L'histoire de Fortis et à la fois plus récente et plus ancienne que celle de la BGL... Plus récente parce que ce n'est en 1990 qu'est né le groupe, issu du rapprochement "transfrontalier" entre la compagnie d'assurances néerlandaise AMEV, la banque néerlandaise VSB et l'assureur belge Groupe AG.

Plus ancienne, aussi, puisque l'on peut remonter l'arbre généalogique de ses géniteurs jusqu'au début du XIXe siècle... L'origine de VSB Groep remonte, ainsi, à 1817 et celle de AMV à 1847. Quant au Groupe AG, ses origines remontent à 1824...

à partir de sa création, l'appétit de Fortis sera insatiable: acquisition, dès 1991, du portefeuille Invalidité et Vie du groupe Mutual Benefit Life Group aux États-Unis et de la compagnie d'assurances néerlandaise Interlloyd; joint-venture avec La Caixa, une des principales banques espagnoles, en 1992, prise d'une majorité de contrôle dans le bancassureur belge CGER en 1993; ou encore absorption de la banque commerciale MeesPierson en 1997.
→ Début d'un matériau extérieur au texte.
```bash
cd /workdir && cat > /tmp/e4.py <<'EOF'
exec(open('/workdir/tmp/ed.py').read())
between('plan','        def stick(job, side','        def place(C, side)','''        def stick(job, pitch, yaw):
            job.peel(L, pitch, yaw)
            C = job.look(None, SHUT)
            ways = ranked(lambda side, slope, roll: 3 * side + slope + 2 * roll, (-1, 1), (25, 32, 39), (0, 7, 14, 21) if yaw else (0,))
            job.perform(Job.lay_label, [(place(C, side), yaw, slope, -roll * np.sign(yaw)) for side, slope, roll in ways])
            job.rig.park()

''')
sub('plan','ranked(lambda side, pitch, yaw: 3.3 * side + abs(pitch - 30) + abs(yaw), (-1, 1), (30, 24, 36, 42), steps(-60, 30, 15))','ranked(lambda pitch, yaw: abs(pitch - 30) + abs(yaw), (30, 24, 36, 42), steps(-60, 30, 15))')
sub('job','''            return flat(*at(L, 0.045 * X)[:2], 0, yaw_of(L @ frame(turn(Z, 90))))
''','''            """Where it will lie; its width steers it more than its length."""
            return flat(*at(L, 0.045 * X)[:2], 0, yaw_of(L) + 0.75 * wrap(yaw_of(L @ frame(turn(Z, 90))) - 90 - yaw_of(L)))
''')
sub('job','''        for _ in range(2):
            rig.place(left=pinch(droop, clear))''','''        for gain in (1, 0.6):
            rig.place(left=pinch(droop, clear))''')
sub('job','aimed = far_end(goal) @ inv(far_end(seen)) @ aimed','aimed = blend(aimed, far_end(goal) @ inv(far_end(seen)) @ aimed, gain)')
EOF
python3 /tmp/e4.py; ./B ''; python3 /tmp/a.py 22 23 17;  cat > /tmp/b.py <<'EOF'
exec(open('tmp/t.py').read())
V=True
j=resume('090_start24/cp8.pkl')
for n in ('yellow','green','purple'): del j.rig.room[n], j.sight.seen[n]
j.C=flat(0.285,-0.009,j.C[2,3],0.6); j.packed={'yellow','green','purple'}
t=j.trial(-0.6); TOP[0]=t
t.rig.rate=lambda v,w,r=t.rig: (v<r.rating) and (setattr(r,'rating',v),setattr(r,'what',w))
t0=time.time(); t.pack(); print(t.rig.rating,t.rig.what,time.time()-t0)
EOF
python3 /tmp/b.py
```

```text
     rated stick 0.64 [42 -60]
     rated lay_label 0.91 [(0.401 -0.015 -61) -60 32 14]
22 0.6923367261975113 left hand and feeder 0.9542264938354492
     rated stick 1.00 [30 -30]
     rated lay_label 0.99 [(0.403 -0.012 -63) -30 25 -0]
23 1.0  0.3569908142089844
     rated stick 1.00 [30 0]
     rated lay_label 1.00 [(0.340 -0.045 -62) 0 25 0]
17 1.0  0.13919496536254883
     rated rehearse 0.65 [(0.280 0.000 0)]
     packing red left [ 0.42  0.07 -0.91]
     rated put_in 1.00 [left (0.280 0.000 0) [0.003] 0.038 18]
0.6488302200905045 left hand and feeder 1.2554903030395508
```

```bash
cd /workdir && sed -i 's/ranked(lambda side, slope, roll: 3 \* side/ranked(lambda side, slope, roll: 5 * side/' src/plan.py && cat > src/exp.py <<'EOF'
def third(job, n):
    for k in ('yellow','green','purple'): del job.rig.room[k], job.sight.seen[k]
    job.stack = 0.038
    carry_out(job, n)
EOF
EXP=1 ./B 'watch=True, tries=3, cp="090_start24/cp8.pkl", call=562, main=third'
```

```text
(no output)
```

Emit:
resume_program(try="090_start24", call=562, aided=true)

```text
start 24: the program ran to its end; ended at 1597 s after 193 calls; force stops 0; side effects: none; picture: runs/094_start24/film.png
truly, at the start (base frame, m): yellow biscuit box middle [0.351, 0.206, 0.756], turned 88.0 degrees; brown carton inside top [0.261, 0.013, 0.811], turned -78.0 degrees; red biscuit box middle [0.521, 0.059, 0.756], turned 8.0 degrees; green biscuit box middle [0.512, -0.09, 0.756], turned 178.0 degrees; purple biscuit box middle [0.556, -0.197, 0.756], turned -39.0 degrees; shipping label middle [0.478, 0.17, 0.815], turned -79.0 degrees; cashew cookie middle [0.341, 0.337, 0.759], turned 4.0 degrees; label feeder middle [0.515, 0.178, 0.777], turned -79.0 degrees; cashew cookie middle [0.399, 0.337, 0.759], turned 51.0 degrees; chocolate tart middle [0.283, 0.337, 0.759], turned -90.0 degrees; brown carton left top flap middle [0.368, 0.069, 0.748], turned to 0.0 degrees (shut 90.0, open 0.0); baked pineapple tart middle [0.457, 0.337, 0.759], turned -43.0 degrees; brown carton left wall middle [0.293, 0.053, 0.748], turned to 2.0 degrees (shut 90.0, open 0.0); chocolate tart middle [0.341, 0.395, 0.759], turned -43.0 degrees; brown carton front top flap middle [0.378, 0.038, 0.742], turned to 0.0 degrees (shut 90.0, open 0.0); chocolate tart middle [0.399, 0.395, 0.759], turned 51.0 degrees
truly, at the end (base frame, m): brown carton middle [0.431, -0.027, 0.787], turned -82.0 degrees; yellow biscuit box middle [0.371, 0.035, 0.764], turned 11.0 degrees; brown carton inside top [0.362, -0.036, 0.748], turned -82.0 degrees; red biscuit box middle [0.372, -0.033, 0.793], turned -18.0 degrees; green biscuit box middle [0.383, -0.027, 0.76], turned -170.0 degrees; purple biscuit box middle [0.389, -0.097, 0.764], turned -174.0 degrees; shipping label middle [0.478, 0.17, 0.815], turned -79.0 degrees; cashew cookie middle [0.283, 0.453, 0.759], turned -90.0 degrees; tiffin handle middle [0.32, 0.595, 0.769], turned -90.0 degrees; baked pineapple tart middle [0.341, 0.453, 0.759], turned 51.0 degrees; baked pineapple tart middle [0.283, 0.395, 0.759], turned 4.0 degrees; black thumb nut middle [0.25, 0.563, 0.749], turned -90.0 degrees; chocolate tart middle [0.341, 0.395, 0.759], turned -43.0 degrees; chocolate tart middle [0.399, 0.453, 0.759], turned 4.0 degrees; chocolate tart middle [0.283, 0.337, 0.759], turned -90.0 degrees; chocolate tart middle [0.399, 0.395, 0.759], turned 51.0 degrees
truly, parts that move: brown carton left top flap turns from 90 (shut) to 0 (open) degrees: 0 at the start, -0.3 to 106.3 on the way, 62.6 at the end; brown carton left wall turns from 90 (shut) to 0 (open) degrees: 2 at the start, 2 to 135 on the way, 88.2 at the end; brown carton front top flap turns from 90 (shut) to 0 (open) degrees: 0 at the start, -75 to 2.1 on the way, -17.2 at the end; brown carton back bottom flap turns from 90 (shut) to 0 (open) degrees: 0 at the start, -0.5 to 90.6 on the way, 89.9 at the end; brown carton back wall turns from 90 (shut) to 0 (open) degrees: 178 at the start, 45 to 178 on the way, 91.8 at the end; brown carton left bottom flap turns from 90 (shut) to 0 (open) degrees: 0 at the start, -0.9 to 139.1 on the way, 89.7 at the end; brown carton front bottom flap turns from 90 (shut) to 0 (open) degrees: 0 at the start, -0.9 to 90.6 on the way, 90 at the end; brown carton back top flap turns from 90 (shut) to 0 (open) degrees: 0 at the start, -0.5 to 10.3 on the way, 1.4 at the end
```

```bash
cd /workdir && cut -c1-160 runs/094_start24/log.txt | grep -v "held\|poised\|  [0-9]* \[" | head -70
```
En juillet 1998, Fortis reprend la Générale de Banque en Belgique, vie une offre publique d'achat réalisée en deux étapes et qui lui permet de prendre le contrôle de 98,2% du capital. Un an plus tard, en juin 1999, la Générale de Banque fusionne avec la CGER pour former Fortis Banque. La même année, Fortis conclut le rachat de l'American Bankers Insurance Group, l'un de deux principaux fournisseurs d'assurances liées à des produits de crédit, et de la compagnie d'assurances britannique Northern Star.

Le développement outre-atlantique, qui avait également été marqué en 1998 par l'acquisition de John Alden Financial Corporation (fournisseur indépendant d'assurances collectives soins de santé et de services connexes pour les petites entreprises) et de Pierce National Life Insurance Company (entreprise d'assurance funéraire), se poursuivra encore en octobre 2000, avec le rachat de la compagnie d'assurances funéraire American Memorial Life Insurance Company.

Sur le marché domestique, en avril 2001, ASR Verzekeringsgroep et Fortis annoncent la fusion d'ASR et d'AMEV Nederland. Fortis devient alors le premier assureur au Benelux et le deuxième assureur opérant via le réseau de courtiers aux Pays-Bas.

Parmi les dernières principales opérations de croissance externe menées par Fortis, notons la joint-venture réalisée avec la première banque privée au Portugal, Banco Comercial Português (BCP), la première banque privée du Portugal ou encore l'acquisition de près de 90% de la banque turque Disbank.